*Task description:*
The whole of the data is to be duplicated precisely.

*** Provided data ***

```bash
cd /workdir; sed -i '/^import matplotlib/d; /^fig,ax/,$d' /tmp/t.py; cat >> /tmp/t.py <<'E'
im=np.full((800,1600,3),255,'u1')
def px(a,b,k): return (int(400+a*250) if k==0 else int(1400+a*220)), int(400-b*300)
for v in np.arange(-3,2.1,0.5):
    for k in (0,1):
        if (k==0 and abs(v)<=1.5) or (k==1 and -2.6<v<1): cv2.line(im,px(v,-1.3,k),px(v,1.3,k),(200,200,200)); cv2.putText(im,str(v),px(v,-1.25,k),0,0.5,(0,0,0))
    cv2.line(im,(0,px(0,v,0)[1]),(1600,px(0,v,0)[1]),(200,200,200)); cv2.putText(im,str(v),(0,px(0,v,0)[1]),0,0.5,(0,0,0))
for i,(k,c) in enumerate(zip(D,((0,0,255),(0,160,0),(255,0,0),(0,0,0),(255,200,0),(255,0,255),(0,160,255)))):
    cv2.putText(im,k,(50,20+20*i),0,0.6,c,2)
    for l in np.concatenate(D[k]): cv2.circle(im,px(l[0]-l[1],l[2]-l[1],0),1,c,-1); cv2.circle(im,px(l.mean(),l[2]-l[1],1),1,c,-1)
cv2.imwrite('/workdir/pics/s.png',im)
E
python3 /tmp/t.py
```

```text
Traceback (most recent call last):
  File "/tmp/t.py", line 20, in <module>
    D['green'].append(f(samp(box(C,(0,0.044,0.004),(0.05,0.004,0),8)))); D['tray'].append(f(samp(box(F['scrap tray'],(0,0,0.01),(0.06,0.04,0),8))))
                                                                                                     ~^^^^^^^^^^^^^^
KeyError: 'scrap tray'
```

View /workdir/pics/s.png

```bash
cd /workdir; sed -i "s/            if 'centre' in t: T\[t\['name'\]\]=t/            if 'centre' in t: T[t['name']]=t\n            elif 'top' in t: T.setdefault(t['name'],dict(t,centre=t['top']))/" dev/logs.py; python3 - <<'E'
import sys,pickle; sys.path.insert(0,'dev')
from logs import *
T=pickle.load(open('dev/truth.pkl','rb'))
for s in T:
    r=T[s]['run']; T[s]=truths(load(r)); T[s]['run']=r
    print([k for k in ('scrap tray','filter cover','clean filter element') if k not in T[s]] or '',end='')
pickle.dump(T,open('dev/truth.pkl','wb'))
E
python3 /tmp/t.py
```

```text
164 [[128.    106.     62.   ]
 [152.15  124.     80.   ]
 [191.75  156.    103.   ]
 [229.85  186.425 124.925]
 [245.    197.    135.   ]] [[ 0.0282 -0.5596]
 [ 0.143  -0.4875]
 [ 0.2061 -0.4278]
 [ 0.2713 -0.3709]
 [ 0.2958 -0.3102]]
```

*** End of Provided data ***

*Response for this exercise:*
```bash
cd /workdir; sed -i '/^import matplotlib/d; /^fig,ax/,$d' /tmp/t.py; cat >> /tmp/t.py <<'E'
im=np.full((800,1600,3),255,'u1')
def px(a,b,k): return (int(400+a*250) if k==0 else int(1400+a*220)), int(400-b*300)
for v in np.arange(-3,2.1,0.5):
    for k in (0,1):
        if (k==0 and abs(v)<=1.5) or (k==1 and -2.6<v<1): cv2.line(im,px(v,-1.3,k),px(v,1.3,k),(200,200,200)); cv2.putText(im,str(v),px(v,-1.25,k),0,0.5,(0,0,0))
    cv2.line(im,(0,px(0,v,0)[1]),(1600,px(0,v,0)[1]),(200,200,200)); cv2.putText(im,str(v),(0,px(0,v,0)[1]),0,0.5,(0,0,0))
for i,(k,c) in enumerate(zip(D,((0,0,255),(0,160,0),(255,0,0),(0,0,0),(255,200,0),(255,0,255),(0,160,255)))):
    cv2.putText(im,k,(50,20+20*i),0,0.6,c,2)
    for l in np.concatenate(D[k]): cv2.circle(im,px(l[0]-l[1],l[2]-l[1],0),1,c,-1); cv2.circle(im,px(l.mean(),l[2]-l[1],1),1,c,-1)
cv2.imwrite('/workdir/pics/s.png',im)
E
python3 /tmp/t.py
```

```text
Traceback (most recent call last):
  File "/tmp/t.py", line 20, in <module>
    D['green'].append(f(samp(box(C,(0,0.044,0.004),(0.05,0.004,0),8)))); D['tray'].append(f(samp(box(F['scrap tray'],(0,0,0.01),(0.06,0.04,0),8))))
                                                                                                     ~^^^^^^^^^^^^^^
KeyError: 'scrap tray'
```

View /workdir/pics/s.png

```bash
cd /workdir; sed -i "s/            if 'centre' in t: T\[t\['name'\]\]=t/            if 'centre' in t: T[t['name']]=t\n            elif 'top' in t: T.setdefault(t['name'],dict(t,centre=t['top']))/" dev/logs.py; python3 - <<'E'
import sys,pickle; sys.path.insert(0,'dev')
from logs import *
T=pickle.load(open('dev/truth.pkl','rb'))
for s in T:
    r=T[s]['run']; T[s]=truths(load(r)); T[s]['run']=r
    print([k for k in ('scrap tray','filter cover','clean filter element') if k not in T[s]] or '',end='')
pickle.dump(T,open('dev/truth.pkl','wb'))
E
python3 /tmp/t.py
```

```text
164 [[128.    106.     62.   ]
 [152.15  124.     80.   ]
 [191.75  156.    103.   ]
 [229.85  186.425 124.925]
 [245.    197.    135.   ]] [[ 0.0282 -0.5596]
 [ 0.143  -0.4875]
 [ 0.2061 -0.4278]
 [ 0.2713 -0.3709]
 [ 0.2958 -0.3102]]
```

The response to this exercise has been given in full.